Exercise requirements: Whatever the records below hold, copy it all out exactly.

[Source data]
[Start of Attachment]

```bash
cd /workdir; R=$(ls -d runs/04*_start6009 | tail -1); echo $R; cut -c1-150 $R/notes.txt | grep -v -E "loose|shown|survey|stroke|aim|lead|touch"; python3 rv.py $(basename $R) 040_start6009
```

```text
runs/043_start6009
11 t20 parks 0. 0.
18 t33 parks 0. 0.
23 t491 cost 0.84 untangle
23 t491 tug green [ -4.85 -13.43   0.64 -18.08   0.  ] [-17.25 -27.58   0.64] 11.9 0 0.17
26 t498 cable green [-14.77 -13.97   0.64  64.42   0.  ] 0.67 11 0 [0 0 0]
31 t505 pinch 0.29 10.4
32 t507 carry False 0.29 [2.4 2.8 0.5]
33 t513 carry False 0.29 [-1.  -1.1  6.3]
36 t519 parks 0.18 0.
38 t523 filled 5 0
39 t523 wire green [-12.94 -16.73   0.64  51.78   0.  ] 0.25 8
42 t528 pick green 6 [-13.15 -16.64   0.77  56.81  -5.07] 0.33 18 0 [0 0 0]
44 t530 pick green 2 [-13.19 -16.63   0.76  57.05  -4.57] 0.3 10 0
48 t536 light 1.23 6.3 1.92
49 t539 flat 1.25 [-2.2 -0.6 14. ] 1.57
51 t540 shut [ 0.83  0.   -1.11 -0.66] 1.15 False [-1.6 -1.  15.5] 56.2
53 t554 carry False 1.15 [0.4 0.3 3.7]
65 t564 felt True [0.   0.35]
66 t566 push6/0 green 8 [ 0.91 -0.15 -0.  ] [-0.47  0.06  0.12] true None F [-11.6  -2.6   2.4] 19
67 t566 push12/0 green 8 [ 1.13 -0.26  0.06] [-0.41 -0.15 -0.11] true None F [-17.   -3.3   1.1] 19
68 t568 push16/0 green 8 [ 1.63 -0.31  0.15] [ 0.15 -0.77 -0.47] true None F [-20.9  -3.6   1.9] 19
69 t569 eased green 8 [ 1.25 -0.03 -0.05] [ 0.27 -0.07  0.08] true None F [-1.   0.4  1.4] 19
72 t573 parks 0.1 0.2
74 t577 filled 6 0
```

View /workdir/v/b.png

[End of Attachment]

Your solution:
```bash
cd /workdir; R=$(ls -d runs/04*_start6009 | tail -1); echo $R; cut -c1-150 $R/notes.txt | grep -v -E "loose|shown|survey|stroke|aim|lead|touch"; python3 rv.py $(basename $R) 040_start6009
```

```text
runs/043_start6009
11 t20 parks 0. 0.
18 t33 parks 0. 0.
23 t491 cost 0.84 untangle
23 t491 tug green [ -4.85 -13.43   0.64 -18.08   0.  ] [-17.25 -27.58   0.64] 11.9 0 0.17
26 t498 cable green [-14.77 -13.97   0.64  64.42   0.  ] 0.67 11 0 [0 0 0]
31 t505 pinch 0.29 10.4
32 t507 carry False 0.29 [2.4 2.8 0.5]
33 t513 carry False 0.29 [-1.  -1.1  6.3]
36 t519 parks 0.18 0.
38 t523 filled 5 0
39 t523 wire green [-12.94 -16.73   0.64  51.78   0.  ] 0.25 8
42 t528 pick green 6 [-13.15 -16.64   0.77  56.81  -5.07] 0.33 18 0 [0 0 0]
44 t530 pick green 2 [-13.19 -16.63   0.76  57.05  -4.57] 0.3 10 0
48 t536 light 1.23 6.3 1.92
49 t539 flat 1.25 [-2.2 -0.6 14. ] 1.57
51 t540 shut [ 0.83  0.   -1.11 -0.66] 1.15 False [-1.6 -1.  15.5] 56.2
53 t554 carry False 1.15 [0.4 0.3 3.7]
65 t564 felt True [0.   0.35]
66 t566 push6/0 green 8 [ 0.91 -0.15 -0.  ] [-0.47  0.06  0.12] true None F [-11.6  -2.6   2.4] 19
67 t566 push12/0 green 8 [ 1.13 -0.26  0.06] [-0.41 -0.15 -0.11] true None F [-17.   -3.3   1.1] 19
68 t568 push16/0 green 8 [ 1.63 -0.31  0.15] [ 0.15 -0.77 -0.47] true None F [-20.9  -3.6   1.9] 19
69 t569 eased green 8 [ 1.25 -0.03 -0.05] [ 0.27 -0.07  0.08] true None F [-1.   0.4  1.4] 19
72 t573 parks 0.1 0.2
74 t577 filled 6 0
```

View /workdir/v/b.png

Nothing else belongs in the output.